A realização de perícia para determinar a necessidade ou não do pagamento do adicional de periculosidade só é obrigatória nos casos em que há dúvidas sobre as condições perigosas de trabalho, conforme previsto na CLT. Caso não haja dúvida, ela é dispensável. Assim, a rejeição do pedido de perícia não constitui cerceamento de defesa.

Com esse entendimento, a 6ª Turma do Tribunal Superior do Trabalho rejeitou o recurso da Companhia Energética de Brasília, a CEB, condenada a complementar o pagamento de adicional de periculosidade a um empregado que, durante dez anos, recebeu o adicional em índices inferiores aos 30%.

Em reclamação trabalhista ajuizada na 5ª Vara do Trabalho de Brasília, o empregado informou que, entre 1993 a 1998, a empresa não pagou o adicional de periculosidade de forma integral. E pediu o pagamento da complementação e seus reflexos em férias e 13º salário.

A primeira instância deferiu parcialmente o pedido e a decisão foi mantida pelo Tribunal Regional do Trabalho da 10ª Região (Distrito Federal e Tocantins).

No recurso ao TST, a empresa alegou que as decisões anteriores eram nulas por ter havido cerceamento de defesa, uma vez que foram negados os pedidos de produção de provas periciais e testemunhais. E sustentou que o empregado havia trabalhado, nos dez últimos anos do contrato, no almoxarifado, entregando e recebendo material e testando lâmpadas.

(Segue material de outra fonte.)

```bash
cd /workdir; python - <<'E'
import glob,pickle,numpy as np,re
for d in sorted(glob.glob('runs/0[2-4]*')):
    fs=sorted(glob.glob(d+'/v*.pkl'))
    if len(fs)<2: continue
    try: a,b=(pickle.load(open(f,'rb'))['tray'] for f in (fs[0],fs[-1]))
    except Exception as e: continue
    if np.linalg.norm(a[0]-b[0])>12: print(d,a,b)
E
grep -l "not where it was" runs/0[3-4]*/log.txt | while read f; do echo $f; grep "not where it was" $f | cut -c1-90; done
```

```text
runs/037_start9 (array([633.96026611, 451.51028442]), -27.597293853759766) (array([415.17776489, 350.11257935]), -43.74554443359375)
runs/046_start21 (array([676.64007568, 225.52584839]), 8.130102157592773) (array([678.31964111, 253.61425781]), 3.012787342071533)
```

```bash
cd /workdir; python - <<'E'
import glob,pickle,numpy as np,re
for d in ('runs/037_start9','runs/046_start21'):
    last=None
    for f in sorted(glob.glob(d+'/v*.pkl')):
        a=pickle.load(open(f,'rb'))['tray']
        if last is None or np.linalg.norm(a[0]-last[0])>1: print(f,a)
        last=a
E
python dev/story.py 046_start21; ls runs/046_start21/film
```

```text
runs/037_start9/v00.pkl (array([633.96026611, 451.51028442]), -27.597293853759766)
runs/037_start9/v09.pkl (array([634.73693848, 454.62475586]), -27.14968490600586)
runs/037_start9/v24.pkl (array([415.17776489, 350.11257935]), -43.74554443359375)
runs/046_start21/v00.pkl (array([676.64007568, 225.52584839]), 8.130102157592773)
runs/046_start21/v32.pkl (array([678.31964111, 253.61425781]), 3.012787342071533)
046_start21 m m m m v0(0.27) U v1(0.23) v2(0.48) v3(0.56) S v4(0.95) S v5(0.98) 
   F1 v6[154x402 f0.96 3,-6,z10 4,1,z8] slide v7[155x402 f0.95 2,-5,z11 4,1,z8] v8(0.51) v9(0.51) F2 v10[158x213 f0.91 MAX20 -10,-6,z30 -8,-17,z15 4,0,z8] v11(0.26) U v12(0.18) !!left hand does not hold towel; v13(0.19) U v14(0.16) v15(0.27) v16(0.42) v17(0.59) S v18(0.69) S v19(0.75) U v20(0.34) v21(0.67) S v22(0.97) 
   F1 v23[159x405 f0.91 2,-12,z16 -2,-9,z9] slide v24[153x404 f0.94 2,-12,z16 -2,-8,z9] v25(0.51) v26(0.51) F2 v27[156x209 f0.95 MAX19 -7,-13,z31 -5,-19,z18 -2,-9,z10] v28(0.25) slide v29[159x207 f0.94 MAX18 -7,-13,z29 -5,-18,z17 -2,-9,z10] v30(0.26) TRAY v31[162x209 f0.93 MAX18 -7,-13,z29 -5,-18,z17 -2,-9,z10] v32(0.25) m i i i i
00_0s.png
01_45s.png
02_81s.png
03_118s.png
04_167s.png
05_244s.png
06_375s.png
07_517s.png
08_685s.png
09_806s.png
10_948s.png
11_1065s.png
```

A empresa alegou que tais funções não caracterizam condições perigosas de trabalho e insistiu que a realização da perícia era “absolutamente imprescindível para a solução da controvérsia”.

O relator do recurso, ministro Horácio de Senna Pires, ressaltou que o TRT já havia registrado que a prova pericial era desnecessária, pois o teor da defesa da empresa junto à primeira instância “torna incontroversa a efetiva prestação de trabalho em condições que ensejam o pagamento do adicional de periculosidade”.

O relator observou que “o trabalho exercido em condições perigosas dá ao empregado o direito de receber o adicional de periculosidade de forma integral, pois os riscos não se medem pelo tempo de exposição, como ocorre na hipótese da insalubridade, mas pela simples presença do fator perigoso”.